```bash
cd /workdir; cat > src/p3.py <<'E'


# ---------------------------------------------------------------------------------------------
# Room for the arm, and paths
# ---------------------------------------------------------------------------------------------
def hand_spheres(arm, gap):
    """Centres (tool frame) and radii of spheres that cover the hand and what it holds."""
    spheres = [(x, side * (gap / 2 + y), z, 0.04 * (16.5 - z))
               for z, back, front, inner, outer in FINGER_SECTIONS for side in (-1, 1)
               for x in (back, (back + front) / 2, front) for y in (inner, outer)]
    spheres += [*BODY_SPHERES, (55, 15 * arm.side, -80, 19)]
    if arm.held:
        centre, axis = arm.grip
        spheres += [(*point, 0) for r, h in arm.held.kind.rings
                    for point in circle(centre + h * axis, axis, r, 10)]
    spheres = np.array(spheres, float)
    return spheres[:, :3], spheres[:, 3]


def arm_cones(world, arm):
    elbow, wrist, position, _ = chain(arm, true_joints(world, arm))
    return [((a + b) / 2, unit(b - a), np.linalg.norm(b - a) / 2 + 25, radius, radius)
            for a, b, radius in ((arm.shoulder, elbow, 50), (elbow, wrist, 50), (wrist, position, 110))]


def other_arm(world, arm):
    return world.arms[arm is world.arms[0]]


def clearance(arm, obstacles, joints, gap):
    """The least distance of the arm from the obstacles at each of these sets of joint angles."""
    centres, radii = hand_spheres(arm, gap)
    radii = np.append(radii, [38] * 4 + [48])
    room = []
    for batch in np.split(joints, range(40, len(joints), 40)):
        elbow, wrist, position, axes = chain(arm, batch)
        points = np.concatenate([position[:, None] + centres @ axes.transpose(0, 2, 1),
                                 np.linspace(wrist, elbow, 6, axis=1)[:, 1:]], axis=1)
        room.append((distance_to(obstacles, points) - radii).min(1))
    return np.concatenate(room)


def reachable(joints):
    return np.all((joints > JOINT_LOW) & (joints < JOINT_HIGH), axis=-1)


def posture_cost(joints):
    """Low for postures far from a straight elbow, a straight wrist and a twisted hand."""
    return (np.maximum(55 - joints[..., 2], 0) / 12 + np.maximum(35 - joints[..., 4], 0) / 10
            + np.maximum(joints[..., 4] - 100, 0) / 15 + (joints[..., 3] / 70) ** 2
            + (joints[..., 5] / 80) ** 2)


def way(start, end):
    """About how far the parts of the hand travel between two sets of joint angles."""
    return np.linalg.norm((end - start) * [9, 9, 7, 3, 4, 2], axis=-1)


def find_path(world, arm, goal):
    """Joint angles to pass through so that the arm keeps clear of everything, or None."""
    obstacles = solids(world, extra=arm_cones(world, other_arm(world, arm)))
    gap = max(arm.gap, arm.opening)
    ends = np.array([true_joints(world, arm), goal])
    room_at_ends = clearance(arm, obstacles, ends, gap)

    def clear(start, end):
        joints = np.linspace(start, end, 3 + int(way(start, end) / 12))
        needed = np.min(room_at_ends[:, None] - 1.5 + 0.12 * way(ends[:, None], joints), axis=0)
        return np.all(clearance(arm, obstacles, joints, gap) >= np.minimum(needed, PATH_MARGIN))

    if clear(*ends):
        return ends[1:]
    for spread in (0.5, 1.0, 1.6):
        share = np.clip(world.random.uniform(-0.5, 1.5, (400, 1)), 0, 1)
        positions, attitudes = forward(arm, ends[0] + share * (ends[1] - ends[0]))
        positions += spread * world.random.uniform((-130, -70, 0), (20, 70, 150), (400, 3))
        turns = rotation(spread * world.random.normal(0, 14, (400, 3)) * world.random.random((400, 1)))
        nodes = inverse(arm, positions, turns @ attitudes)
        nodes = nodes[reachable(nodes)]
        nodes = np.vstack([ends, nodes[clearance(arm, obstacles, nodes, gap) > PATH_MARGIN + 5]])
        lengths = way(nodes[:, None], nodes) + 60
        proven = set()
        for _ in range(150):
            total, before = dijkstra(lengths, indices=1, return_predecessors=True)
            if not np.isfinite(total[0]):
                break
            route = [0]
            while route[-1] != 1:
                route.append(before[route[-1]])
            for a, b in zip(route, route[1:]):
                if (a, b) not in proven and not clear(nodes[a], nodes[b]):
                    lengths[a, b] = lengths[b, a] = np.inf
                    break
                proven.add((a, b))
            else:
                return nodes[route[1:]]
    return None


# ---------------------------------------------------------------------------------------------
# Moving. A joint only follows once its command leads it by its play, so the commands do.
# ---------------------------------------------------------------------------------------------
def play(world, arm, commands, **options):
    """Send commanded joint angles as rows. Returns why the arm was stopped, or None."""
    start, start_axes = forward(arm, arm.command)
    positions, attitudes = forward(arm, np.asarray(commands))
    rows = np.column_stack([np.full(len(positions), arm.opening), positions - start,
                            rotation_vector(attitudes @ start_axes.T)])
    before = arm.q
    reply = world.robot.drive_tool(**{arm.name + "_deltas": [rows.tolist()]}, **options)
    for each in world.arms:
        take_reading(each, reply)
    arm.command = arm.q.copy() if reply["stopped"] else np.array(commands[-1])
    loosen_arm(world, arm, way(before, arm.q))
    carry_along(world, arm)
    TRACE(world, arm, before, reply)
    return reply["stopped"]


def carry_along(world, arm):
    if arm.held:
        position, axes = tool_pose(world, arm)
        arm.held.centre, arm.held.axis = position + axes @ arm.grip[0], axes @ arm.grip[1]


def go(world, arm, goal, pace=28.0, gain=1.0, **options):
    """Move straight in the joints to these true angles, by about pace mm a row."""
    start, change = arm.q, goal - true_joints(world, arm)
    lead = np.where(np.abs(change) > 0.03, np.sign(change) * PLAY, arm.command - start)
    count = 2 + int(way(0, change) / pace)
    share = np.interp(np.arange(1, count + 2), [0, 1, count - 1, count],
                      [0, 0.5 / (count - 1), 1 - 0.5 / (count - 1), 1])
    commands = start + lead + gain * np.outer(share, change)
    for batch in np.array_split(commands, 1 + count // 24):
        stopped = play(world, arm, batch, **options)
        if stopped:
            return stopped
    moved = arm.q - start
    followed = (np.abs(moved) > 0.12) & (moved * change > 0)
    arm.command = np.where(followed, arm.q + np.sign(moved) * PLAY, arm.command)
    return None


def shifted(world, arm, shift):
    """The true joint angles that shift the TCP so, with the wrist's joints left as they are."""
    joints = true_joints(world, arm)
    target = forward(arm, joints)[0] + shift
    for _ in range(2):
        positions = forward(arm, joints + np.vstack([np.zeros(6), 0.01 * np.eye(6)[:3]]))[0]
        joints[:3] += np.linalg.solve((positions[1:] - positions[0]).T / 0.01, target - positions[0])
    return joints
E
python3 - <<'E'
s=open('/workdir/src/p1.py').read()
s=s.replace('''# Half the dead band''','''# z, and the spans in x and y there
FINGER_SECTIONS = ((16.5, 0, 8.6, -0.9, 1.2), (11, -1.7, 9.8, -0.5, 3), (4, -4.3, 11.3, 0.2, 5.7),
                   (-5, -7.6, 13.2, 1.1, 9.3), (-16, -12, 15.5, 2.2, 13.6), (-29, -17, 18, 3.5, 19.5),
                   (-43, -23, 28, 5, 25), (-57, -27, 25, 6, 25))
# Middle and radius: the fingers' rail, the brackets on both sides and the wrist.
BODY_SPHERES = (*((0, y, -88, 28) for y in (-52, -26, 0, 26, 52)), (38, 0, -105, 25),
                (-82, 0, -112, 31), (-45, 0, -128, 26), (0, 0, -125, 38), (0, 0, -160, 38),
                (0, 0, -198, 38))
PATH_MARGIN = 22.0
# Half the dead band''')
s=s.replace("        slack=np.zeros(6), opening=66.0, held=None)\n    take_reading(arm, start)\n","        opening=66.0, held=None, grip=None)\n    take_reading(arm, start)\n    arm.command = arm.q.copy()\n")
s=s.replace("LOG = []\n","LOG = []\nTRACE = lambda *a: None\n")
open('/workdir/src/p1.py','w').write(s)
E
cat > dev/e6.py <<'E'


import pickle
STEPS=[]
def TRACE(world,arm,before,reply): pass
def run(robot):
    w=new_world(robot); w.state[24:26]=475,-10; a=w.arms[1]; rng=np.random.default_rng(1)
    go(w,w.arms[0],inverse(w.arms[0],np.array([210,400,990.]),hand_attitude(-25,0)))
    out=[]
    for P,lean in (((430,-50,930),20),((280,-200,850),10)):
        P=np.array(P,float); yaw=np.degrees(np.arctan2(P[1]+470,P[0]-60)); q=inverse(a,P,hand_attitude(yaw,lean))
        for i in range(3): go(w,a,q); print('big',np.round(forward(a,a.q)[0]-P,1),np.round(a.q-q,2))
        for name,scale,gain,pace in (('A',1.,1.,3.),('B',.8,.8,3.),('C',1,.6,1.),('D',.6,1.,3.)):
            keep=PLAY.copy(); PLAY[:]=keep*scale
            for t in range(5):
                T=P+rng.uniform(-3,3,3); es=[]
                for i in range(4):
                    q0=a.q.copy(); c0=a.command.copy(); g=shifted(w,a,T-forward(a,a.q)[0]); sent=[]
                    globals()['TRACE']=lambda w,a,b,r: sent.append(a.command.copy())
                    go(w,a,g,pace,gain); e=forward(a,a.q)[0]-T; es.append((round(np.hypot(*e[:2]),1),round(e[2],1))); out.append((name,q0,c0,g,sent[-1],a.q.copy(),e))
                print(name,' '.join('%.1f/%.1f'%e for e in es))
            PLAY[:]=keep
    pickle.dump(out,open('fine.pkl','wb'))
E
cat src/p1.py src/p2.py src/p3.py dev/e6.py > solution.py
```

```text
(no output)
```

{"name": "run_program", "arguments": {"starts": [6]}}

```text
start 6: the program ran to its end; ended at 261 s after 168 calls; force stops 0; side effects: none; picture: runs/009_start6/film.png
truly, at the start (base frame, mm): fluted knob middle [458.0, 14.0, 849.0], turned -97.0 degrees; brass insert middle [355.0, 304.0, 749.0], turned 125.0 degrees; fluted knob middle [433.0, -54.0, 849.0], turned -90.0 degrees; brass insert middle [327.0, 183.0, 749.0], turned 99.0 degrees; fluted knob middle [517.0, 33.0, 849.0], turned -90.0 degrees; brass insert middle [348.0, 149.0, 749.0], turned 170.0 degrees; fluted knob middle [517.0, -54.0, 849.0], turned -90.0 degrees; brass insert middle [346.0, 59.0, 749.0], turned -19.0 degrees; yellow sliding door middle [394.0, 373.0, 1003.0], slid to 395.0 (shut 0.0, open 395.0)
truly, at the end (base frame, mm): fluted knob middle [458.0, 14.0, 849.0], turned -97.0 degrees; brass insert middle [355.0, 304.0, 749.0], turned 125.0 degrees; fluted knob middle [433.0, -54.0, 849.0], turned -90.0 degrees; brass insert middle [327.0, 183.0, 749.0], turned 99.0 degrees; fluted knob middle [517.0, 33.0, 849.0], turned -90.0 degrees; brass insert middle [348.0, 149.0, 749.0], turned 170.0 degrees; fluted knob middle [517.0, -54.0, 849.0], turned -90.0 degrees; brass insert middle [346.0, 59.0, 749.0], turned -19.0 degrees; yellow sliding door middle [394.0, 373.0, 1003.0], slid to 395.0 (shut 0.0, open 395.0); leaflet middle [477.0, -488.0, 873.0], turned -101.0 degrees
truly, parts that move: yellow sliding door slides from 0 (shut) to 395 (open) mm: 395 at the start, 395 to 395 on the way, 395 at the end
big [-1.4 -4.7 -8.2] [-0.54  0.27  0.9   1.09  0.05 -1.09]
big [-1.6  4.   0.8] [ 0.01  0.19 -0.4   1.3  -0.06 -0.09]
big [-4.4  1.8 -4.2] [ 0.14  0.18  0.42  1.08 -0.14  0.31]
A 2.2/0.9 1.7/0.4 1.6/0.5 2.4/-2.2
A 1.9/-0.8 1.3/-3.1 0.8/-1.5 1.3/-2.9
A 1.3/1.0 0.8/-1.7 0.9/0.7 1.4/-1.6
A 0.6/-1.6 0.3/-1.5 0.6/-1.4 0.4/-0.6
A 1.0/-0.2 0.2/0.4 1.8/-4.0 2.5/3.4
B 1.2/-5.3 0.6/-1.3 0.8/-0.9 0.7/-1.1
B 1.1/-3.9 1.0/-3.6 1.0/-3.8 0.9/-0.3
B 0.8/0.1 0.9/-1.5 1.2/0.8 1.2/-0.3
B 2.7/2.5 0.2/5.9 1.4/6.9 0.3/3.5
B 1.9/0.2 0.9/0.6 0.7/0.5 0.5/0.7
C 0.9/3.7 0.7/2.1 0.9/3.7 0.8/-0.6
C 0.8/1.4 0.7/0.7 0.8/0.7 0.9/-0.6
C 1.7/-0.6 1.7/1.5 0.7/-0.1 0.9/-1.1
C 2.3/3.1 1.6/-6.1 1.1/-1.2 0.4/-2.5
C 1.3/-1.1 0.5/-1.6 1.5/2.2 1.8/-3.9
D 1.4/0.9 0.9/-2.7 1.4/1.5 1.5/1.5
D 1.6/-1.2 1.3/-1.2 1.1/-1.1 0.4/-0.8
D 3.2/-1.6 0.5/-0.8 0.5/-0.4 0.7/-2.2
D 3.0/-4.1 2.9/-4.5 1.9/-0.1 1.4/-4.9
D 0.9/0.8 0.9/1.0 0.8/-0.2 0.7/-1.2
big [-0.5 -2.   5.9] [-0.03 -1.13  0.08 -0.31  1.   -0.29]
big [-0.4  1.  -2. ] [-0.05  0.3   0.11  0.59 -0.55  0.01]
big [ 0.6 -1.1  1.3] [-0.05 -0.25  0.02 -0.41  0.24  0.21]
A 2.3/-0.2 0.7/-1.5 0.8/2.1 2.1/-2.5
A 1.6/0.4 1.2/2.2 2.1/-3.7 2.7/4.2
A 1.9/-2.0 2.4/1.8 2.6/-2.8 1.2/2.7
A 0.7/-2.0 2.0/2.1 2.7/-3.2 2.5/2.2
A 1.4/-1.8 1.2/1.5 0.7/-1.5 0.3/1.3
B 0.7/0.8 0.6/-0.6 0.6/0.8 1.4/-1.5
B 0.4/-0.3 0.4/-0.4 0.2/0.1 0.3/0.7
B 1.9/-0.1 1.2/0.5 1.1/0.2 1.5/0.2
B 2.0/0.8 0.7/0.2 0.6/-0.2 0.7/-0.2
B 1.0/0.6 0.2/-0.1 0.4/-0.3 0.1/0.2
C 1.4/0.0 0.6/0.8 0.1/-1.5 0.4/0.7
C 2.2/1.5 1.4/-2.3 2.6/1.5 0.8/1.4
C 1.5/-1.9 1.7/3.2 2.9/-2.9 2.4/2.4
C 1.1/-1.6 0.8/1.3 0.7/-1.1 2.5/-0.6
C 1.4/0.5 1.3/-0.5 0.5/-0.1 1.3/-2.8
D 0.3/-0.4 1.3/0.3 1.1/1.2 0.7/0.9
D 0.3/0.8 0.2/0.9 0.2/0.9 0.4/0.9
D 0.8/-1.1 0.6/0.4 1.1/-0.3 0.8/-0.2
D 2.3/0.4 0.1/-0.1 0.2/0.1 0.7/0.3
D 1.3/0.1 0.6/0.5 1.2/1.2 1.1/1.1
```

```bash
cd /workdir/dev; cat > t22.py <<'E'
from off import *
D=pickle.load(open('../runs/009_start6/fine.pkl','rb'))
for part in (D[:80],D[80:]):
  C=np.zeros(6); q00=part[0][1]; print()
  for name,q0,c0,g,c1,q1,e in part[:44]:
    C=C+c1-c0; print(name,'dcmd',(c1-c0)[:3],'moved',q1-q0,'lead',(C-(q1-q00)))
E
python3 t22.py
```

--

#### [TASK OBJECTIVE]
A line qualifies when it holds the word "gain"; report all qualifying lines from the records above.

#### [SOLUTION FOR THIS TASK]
def go(world, arm, goal, pace=28.0, gain=1.0, **options):
    commands = start + lead + gain * np.outer(share, change)
        for name,scale,gain,pace in (('A',1.,1.,3.),('B',.8,.8,3.),('C',1,.6,1.),('D',.6,1.,3.)):
                    go(w,a,g,pace,gain); e=forward(a,a.q)[0]-T; es.append((round(np.hypot(*e[:2]),1),round(e[2],1))); out.append((name,q0,c0,g,sent[-1],a.q.copy(),e))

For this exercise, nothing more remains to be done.